On Subscription Book Boxes and YA pt.1
onI’m subscribed to about 4 different monthly bookish boxes (and always in the process of looking for more/exchanging for new ones).
I treat them sort of like a ‘blind date with a book’ system, and a way to get to know new releases while living in a non-English speaking country. Because usually, to buy a new English book, I would have to decide that I really want it, make an informed decision carefully, read all about it on goodreads or elsewhere, and be sure it’s worth spending that money, because ordering on Amazon from Japan is not always cheap and not always quick (they have a lot of books in stock to be delivered next day, but half of the time they ship them from UK.)
Unfortunately, even though there’s a ton of subscription book boxes out there, and there are many lists that talk about them to help you choose, I very soon found out that no matter how many there are, none of them (at least as far as I could see, having searched online a few times) really match what I’d really want from a subscription book box.

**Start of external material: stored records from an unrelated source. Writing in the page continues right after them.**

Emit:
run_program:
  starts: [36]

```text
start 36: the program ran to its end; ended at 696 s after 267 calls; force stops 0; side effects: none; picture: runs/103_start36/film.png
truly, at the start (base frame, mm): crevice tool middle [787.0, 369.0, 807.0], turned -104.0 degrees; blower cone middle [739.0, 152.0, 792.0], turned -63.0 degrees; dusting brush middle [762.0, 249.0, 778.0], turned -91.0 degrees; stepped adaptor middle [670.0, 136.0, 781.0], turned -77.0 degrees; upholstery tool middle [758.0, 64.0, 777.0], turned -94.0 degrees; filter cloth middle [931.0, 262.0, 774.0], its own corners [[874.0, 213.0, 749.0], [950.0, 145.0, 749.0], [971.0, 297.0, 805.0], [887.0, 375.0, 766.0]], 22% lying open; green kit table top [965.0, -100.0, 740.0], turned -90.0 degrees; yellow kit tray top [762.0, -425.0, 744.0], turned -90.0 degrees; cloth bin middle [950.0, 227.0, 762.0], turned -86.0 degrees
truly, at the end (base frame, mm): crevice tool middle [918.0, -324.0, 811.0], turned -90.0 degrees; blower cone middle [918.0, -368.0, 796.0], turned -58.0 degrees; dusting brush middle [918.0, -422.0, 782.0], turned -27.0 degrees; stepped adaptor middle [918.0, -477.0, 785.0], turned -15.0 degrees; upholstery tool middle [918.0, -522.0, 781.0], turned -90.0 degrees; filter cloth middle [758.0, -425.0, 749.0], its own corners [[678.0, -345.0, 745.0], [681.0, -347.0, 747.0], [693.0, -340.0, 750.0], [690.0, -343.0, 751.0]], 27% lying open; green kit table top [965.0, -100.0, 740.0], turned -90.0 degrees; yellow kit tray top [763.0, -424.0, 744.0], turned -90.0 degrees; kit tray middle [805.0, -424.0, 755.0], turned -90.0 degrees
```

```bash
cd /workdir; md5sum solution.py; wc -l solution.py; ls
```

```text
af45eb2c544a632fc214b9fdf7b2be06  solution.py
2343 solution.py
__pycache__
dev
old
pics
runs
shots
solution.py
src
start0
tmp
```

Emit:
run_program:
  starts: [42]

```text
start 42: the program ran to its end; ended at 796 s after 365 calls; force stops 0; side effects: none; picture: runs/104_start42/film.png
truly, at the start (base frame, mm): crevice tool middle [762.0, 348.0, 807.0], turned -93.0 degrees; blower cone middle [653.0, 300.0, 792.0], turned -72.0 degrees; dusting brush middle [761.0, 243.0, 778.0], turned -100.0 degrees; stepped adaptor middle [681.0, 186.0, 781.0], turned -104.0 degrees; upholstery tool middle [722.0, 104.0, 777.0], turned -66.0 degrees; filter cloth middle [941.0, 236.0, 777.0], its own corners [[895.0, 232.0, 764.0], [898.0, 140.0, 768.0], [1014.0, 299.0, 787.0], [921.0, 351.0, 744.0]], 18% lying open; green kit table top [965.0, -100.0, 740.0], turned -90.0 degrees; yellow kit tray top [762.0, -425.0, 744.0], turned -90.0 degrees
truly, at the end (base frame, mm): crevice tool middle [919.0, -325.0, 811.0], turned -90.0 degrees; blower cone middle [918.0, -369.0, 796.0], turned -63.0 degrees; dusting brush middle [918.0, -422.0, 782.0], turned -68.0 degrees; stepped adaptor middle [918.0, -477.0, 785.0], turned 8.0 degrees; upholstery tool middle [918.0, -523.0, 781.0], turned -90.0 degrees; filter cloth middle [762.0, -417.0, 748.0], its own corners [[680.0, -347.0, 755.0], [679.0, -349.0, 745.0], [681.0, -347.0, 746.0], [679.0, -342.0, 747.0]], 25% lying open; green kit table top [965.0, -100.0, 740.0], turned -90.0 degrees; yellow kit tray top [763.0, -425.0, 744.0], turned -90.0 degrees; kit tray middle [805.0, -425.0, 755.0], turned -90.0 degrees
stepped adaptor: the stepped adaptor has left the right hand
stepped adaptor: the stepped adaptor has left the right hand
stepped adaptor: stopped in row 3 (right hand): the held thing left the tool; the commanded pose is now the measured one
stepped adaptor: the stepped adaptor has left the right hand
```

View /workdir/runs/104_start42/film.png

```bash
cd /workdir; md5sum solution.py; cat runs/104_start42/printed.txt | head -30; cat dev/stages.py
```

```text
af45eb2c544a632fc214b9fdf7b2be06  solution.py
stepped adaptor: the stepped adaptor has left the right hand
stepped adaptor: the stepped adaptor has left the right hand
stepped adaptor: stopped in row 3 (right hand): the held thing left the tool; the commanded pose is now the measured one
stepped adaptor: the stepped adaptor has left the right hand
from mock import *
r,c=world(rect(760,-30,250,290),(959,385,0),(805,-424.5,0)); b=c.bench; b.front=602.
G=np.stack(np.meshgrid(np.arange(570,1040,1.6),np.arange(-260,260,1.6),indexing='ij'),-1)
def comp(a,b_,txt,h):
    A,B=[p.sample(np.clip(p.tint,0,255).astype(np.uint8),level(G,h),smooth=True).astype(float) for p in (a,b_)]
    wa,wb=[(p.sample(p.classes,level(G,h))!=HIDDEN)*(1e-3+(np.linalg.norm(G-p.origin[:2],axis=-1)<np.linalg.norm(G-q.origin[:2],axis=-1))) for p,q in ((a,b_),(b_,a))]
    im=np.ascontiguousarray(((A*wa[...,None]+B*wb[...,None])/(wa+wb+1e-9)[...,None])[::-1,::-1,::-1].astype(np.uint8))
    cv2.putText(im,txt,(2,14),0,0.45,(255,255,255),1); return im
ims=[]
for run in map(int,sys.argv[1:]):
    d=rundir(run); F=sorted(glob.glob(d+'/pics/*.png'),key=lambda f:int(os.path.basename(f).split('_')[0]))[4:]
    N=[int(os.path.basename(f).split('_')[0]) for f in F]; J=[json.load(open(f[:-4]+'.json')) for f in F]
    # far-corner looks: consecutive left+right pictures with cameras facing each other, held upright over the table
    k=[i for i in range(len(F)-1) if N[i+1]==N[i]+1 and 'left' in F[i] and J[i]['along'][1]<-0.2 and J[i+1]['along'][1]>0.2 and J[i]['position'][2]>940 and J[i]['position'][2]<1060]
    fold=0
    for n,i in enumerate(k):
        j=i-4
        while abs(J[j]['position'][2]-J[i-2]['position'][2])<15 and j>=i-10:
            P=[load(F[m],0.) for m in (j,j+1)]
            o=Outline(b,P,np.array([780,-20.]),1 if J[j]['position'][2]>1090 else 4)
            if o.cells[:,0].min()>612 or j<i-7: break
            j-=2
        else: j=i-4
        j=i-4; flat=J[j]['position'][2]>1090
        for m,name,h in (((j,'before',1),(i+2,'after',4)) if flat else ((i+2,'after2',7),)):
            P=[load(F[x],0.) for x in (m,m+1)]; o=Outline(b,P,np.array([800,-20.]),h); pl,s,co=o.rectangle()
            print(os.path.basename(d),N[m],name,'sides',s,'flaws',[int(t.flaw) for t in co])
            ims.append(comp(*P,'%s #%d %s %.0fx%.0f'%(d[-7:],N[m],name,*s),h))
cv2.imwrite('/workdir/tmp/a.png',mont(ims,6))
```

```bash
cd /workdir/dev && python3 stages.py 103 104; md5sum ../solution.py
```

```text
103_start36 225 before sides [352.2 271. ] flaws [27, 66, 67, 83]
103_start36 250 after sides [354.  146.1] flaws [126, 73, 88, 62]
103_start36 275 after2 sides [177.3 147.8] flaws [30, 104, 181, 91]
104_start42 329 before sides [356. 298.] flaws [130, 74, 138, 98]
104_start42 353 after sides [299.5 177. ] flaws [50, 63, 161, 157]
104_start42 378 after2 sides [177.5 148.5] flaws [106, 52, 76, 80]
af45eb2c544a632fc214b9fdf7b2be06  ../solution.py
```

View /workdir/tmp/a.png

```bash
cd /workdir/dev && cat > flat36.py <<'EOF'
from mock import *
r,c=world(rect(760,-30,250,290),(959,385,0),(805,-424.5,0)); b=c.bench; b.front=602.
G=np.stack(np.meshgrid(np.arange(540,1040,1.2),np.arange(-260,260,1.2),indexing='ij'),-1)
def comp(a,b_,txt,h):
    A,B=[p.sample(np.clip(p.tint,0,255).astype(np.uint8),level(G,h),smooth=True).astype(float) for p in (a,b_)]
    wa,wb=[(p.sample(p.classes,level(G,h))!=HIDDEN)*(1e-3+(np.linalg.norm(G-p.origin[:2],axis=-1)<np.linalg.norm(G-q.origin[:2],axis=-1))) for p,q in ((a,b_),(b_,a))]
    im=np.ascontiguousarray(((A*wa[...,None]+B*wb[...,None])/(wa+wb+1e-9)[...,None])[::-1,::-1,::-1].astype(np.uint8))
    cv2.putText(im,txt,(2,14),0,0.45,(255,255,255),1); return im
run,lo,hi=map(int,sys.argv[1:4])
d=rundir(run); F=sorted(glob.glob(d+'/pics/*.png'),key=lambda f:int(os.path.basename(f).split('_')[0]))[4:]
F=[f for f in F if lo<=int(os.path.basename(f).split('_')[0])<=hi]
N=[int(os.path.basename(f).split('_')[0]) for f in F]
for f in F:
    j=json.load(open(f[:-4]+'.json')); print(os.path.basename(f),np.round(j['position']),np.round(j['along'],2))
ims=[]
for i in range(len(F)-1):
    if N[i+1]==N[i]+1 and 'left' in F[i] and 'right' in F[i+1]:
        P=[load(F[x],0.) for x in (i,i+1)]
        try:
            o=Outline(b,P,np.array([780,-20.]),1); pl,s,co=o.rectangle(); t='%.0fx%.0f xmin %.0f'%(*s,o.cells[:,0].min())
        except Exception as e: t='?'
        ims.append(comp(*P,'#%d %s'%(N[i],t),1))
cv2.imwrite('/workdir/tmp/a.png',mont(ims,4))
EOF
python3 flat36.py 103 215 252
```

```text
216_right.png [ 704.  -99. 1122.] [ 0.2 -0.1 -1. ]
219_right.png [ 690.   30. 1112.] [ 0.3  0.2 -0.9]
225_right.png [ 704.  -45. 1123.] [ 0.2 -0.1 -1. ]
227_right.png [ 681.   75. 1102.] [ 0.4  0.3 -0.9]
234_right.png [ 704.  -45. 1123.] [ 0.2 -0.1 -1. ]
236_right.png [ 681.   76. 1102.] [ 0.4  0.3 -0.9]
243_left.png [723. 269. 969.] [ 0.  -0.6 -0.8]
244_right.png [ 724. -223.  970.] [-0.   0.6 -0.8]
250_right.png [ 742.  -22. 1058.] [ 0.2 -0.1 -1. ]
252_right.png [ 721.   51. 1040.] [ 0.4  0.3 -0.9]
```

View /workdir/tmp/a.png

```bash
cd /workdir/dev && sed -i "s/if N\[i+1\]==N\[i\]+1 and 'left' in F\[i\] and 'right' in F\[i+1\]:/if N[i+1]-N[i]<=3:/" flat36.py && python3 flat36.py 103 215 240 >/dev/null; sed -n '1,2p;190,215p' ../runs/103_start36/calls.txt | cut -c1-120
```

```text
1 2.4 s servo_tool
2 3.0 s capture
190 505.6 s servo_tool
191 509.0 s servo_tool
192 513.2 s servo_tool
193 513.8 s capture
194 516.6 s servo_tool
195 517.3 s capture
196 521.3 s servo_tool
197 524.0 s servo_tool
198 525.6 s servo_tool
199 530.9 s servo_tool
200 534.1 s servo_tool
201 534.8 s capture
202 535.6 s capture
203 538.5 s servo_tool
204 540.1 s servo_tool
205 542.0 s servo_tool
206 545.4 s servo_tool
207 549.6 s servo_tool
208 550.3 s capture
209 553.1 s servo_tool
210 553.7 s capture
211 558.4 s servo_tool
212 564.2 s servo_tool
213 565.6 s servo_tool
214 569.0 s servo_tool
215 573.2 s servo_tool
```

My wishes are pretty simple:
- Worldwide shipping.
- Bookish goods.
- Fantasy, sci-fi (maybe historical fiction, detectives, mysteries).
- Preferably new releases, but not critical.
- Not YA.
I don’t really remember how did I first found out about book subscription boxes, but then very soon they flooded my instagram and I couldn’t help but want to subscribe to more and more.
The thing is, most of subscription boxes, and certainly the most ‘loud’ ones, are all about YA. And to be honest, I don’t think I would read a single YA book if not for them.
Not that I was too biased, since I never really knew about them to form an opinion other than ‘it means they are for kids’. And I hardly ever read books for kids when I was one. Save for Harry Potter, but I don’t think that really counts. That is also why I didn’t really feel too cautious about YA when I ordered my first subscription box, because I simply decided that (after seeing on instagram that a lot of seemingly adult people were enjoying them) maybe I misunderstood the categorization, and people just called all new fantasy and sci-fi books YA (sort of like people in Japan call literary fiction ‘literature’ and most of genre fiction ‘light novels’).
It wasn’t before I received my first few boxes that I felt like I seriously needed to look into something that wasn’t so focused on YA. I can’t even say what exactly it is about YA… Well, to be honest I still kind of unclear on what makes YA so YA, but the books, even where I could like the story itself, seemed… too shallow, too thinly connected… more like an overly simplified summary of a book that could happen, but didn’t because someone either rushed it out or was told to make it more simple… And at first I thought that it was just those books and those authors, but after this year it seems to be the only thing that I can attribute to YA as a unifying factor. Along with tiny chapters and the feeling that it was made to resemble a movie more than a book, and to be read in few hours–take only slightly more time than it would take to watch a movie.
I can’t say that I regret subscribing to YA boxes entirely… With my current mental and emotional state, light reads that I can be done with in few hours are sometimes actually exactly what I need. And some of the books I received were exactly that. But sometimes… There is also this another thing that bothers me about YA – it’s the ‘trendy themes’ that too many of the books I receive seem to be focused on. I have mentioned some of them in reviews I’ve written: girls kept in captivity (or under someone else’s authority in other way) and humiliated by sadistic/narcissistic people; people falling in love with their former captors or with equally narcissistic jerks; palace intrigues and spies… The overall normalization, or more likely romanticization, of humiliation and lying that are featured in 90% of YA books I received (or researched after receiving a bookish item based on).
I honestly hate it and don’t even want to think about the underlying psychology of their popularity.